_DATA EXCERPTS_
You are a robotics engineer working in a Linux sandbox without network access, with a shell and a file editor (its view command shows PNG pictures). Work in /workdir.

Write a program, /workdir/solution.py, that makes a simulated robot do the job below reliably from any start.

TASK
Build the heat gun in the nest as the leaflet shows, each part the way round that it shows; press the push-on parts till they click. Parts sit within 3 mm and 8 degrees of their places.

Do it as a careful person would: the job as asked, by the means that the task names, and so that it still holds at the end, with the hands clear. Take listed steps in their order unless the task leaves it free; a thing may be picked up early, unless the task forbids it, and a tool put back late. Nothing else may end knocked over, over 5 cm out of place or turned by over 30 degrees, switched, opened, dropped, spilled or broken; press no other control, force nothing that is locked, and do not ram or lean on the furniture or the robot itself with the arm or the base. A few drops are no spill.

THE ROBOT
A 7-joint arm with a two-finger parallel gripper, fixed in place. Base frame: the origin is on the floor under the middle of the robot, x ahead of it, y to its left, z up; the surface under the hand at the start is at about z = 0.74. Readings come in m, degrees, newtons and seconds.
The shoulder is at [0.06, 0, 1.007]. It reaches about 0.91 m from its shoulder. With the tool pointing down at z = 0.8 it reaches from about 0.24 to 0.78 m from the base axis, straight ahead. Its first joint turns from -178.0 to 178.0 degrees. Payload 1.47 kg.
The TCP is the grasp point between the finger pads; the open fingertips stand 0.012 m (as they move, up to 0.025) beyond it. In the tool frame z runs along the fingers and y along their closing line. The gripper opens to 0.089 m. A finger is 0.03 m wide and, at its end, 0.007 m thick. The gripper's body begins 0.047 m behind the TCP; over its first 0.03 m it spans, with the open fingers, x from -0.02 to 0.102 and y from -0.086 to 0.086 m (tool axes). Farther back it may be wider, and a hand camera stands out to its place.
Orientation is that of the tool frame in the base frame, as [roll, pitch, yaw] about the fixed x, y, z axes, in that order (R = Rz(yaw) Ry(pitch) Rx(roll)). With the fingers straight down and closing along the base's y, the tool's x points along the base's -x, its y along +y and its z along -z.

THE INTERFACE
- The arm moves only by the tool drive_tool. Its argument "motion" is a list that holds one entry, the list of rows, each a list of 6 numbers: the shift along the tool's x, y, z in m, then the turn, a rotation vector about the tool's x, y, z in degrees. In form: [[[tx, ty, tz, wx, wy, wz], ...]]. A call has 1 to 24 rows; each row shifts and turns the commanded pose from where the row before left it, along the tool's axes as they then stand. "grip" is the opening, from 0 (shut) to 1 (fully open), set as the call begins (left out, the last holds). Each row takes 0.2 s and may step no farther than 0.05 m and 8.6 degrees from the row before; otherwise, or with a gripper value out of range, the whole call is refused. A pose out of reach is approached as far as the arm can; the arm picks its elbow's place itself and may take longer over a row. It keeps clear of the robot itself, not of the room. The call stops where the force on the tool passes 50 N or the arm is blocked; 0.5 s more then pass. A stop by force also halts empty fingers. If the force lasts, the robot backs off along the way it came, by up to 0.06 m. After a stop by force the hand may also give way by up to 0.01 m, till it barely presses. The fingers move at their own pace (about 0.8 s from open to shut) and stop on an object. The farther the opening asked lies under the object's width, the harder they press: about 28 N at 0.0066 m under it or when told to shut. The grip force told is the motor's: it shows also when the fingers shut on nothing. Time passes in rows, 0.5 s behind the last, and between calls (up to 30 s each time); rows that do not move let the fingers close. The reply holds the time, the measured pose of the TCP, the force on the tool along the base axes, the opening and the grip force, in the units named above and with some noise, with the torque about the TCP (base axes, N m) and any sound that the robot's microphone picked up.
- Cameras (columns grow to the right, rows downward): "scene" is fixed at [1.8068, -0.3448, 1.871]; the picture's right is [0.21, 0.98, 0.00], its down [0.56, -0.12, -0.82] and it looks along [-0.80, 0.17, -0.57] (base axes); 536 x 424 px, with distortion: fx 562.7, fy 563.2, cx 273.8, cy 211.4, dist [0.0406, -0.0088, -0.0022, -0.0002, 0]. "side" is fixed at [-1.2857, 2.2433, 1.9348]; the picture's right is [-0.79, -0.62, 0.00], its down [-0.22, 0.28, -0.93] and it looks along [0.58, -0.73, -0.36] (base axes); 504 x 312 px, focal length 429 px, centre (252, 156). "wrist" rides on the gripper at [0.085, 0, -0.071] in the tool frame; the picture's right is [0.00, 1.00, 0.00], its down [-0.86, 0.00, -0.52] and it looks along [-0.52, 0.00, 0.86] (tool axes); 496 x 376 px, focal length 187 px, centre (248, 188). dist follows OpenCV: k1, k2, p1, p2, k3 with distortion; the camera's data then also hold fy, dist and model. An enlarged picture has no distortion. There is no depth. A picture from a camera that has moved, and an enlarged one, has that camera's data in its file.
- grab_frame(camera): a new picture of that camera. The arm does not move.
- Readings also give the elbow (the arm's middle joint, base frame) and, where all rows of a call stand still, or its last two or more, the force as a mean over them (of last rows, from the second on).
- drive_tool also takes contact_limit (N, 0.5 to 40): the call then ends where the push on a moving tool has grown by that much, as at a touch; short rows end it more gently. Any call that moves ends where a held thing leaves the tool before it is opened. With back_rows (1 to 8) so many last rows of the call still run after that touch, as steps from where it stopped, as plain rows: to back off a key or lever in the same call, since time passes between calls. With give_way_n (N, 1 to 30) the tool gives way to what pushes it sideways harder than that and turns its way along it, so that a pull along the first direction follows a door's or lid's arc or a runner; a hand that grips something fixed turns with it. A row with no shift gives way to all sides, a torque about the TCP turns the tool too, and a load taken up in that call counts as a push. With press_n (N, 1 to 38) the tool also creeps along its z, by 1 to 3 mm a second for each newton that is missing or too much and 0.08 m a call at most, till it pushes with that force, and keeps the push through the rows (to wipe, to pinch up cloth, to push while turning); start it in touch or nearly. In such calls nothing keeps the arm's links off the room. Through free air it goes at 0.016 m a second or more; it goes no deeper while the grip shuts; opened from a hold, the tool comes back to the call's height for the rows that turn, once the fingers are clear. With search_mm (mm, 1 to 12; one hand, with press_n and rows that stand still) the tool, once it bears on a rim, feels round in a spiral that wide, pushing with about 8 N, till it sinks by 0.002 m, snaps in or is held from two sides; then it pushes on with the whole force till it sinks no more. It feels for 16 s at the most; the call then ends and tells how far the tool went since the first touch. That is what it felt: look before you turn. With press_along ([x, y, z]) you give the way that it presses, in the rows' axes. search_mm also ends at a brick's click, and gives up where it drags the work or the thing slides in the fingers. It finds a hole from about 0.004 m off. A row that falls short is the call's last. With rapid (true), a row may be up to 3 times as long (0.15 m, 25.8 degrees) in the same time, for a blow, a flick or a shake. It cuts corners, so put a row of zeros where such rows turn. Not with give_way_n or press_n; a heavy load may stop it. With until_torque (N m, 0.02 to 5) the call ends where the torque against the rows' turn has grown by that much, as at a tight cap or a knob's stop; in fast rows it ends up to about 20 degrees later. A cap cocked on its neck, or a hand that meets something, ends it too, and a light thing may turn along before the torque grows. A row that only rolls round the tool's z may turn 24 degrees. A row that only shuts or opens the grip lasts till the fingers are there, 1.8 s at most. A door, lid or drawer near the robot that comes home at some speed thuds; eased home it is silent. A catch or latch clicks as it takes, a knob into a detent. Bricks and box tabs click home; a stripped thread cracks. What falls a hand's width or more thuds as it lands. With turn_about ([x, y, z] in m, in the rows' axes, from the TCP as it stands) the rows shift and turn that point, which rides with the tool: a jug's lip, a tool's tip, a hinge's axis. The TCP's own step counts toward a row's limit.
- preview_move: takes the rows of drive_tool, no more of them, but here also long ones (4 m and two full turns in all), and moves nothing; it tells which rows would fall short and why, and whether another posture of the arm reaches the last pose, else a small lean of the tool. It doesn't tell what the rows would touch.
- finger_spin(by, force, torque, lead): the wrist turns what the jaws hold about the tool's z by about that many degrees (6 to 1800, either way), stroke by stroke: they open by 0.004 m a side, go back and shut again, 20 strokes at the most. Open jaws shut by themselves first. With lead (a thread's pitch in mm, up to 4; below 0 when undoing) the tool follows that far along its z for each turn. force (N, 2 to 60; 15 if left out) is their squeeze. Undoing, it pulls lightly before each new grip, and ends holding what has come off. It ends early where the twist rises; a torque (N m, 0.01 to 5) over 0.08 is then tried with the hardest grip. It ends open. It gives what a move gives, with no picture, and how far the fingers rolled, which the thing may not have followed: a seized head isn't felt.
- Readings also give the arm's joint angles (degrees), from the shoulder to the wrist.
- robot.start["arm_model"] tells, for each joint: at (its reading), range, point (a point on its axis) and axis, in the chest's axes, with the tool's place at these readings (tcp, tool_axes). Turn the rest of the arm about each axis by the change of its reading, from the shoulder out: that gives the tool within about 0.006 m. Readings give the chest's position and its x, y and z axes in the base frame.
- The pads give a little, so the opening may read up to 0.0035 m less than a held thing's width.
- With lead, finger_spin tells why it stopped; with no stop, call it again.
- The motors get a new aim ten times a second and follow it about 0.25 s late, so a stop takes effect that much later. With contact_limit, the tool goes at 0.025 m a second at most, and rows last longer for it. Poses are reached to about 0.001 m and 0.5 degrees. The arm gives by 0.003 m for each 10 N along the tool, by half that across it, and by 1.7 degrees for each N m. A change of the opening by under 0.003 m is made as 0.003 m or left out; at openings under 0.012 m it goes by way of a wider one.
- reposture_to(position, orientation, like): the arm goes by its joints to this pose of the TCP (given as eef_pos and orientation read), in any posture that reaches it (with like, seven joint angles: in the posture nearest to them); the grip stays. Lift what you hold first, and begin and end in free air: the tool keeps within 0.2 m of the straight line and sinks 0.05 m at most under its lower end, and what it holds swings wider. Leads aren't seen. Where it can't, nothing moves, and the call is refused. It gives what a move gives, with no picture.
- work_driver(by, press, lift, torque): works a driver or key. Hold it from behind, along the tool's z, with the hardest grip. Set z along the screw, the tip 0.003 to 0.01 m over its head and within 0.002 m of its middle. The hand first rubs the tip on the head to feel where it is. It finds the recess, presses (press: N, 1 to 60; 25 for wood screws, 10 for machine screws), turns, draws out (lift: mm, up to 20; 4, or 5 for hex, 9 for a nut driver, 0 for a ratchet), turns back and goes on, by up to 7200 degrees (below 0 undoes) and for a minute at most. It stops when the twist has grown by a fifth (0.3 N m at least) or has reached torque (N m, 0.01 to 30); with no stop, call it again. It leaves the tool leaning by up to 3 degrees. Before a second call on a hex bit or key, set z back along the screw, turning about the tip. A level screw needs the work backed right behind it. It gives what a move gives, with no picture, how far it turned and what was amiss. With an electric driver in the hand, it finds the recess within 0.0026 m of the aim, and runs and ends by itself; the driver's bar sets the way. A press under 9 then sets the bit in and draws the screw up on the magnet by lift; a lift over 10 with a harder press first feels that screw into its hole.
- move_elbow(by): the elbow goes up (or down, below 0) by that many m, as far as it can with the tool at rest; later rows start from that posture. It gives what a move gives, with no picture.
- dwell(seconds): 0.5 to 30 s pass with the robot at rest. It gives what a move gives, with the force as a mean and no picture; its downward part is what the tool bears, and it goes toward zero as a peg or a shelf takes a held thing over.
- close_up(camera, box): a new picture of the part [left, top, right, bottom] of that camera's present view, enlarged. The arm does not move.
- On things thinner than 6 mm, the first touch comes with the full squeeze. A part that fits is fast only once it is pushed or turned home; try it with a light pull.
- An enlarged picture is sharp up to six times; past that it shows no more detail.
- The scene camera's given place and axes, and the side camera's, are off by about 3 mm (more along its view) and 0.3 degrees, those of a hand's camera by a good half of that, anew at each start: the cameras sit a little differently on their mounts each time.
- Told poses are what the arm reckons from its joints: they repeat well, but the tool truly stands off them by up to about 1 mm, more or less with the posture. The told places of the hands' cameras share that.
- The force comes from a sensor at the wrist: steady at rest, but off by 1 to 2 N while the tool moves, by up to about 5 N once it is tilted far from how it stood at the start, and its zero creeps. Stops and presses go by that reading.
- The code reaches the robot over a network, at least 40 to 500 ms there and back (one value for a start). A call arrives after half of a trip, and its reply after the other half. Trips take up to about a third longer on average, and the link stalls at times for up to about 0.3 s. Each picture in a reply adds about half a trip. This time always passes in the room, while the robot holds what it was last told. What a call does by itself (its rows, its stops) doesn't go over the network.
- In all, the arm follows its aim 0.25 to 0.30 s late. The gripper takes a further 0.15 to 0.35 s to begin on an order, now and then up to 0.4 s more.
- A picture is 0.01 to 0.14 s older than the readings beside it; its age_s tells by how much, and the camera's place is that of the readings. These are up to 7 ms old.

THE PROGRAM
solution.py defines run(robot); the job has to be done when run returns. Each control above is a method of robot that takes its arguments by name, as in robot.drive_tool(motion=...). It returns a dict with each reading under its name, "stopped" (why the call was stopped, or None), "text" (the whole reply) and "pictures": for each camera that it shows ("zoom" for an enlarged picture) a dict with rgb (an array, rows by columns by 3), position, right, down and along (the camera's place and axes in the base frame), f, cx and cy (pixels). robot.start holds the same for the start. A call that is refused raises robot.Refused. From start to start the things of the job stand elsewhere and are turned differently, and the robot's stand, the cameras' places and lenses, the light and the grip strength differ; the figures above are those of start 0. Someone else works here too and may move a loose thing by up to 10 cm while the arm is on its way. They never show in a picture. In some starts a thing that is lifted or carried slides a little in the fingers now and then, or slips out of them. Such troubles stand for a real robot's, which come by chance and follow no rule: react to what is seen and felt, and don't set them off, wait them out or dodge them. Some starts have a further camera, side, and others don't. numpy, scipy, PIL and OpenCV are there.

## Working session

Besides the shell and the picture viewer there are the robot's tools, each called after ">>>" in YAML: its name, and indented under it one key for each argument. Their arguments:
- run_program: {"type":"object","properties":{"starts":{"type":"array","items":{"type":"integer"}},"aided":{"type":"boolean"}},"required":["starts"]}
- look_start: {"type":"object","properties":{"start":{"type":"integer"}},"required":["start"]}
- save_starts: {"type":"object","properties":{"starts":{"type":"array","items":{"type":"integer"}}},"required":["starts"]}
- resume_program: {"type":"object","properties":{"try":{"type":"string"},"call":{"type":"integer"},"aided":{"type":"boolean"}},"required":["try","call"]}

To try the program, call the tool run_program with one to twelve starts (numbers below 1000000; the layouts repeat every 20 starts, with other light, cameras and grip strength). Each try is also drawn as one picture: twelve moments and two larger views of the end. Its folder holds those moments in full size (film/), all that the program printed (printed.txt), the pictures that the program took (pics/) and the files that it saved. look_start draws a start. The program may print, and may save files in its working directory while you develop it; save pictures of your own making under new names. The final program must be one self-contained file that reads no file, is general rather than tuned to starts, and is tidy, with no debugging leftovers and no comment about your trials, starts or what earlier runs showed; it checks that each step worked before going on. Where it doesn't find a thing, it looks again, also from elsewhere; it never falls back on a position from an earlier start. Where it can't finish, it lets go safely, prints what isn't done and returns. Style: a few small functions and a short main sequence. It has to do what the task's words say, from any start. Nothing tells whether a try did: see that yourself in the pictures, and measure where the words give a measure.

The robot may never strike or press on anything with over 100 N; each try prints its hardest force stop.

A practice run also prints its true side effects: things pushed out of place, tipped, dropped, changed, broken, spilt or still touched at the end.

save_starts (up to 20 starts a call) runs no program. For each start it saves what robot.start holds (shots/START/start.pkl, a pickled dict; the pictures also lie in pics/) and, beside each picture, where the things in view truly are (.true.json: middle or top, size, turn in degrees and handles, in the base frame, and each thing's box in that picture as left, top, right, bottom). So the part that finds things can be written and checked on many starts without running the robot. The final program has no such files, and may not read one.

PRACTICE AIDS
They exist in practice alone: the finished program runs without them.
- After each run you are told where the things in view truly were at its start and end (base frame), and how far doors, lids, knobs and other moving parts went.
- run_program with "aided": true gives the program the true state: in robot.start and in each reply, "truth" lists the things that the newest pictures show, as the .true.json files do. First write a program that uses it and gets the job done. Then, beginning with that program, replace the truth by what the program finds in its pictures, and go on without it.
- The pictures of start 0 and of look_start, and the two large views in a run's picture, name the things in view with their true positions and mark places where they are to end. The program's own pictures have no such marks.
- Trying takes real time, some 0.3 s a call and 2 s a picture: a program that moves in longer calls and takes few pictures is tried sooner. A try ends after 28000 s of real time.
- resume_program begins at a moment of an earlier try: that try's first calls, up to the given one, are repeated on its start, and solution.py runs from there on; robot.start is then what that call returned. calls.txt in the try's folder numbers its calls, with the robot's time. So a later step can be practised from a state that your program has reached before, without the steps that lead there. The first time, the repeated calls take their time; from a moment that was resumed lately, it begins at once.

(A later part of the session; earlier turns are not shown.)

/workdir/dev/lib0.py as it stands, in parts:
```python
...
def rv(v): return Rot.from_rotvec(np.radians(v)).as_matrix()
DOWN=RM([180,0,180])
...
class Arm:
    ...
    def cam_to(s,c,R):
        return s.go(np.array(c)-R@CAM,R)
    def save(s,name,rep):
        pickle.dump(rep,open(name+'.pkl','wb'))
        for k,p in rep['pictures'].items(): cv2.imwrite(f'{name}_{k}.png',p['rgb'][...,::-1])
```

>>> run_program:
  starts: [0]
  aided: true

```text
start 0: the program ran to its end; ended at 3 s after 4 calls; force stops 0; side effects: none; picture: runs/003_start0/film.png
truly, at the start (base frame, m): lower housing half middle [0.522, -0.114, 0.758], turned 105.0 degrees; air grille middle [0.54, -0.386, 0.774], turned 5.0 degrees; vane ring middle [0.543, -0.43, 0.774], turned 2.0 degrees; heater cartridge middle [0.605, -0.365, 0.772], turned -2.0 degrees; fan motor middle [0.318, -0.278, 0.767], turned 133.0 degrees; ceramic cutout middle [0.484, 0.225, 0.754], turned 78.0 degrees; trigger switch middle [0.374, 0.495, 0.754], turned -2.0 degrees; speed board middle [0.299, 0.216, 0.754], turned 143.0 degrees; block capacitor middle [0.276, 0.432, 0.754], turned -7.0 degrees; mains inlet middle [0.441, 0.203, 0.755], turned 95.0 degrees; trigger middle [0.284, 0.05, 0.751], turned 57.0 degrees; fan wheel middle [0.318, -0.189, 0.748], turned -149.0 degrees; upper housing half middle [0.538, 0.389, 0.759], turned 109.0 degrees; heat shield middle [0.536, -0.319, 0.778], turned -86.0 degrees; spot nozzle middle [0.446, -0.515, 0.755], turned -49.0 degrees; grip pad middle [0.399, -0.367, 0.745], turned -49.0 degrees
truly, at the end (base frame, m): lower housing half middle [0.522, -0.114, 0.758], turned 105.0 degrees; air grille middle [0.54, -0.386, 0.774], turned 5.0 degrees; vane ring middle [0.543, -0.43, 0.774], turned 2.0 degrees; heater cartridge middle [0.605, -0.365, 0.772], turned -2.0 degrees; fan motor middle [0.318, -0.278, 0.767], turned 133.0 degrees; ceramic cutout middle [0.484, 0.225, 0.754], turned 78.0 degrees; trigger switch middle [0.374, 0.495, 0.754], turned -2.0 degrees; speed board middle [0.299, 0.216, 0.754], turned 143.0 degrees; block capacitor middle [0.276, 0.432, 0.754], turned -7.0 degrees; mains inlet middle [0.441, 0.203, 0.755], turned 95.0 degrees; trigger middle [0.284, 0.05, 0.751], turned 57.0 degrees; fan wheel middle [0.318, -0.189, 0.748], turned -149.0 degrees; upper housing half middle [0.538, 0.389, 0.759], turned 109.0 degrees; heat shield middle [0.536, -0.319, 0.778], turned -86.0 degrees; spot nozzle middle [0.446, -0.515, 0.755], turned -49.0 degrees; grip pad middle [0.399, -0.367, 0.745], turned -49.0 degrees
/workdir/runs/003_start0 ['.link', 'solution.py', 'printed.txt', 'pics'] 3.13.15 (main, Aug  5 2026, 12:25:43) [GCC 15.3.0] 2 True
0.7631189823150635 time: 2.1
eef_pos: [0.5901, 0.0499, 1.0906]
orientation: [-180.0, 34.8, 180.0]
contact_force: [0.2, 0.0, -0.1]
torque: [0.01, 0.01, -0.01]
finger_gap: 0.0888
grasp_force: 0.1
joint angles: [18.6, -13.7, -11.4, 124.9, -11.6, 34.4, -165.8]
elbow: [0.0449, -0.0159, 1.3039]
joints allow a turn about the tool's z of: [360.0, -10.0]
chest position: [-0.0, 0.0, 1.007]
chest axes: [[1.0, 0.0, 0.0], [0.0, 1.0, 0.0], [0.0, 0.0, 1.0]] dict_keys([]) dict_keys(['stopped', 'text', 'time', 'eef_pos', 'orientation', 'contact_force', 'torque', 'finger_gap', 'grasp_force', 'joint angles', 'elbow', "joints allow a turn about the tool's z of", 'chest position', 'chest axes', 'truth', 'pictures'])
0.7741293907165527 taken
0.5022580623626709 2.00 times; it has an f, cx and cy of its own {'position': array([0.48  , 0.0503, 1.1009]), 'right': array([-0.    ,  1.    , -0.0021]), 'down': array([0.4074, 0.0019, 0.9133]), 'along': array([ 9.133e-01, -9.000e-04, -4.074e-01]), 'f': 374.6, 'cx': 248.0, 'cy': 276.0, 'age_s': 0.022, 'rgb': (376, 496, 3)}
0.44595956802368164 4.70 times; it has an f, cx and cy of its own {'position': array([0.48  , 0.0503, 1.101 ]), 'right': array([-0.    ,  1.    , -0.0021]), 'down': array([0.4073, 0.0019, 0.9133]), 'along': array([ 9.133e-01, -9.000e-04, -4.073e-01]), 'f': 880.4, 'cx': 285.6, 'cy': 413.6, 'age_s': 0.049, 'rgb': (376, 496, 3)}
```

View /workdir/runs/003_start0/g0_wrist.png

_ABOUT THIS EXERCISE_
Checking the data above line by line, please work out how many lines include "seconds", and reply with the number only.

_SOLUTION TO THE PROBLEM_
2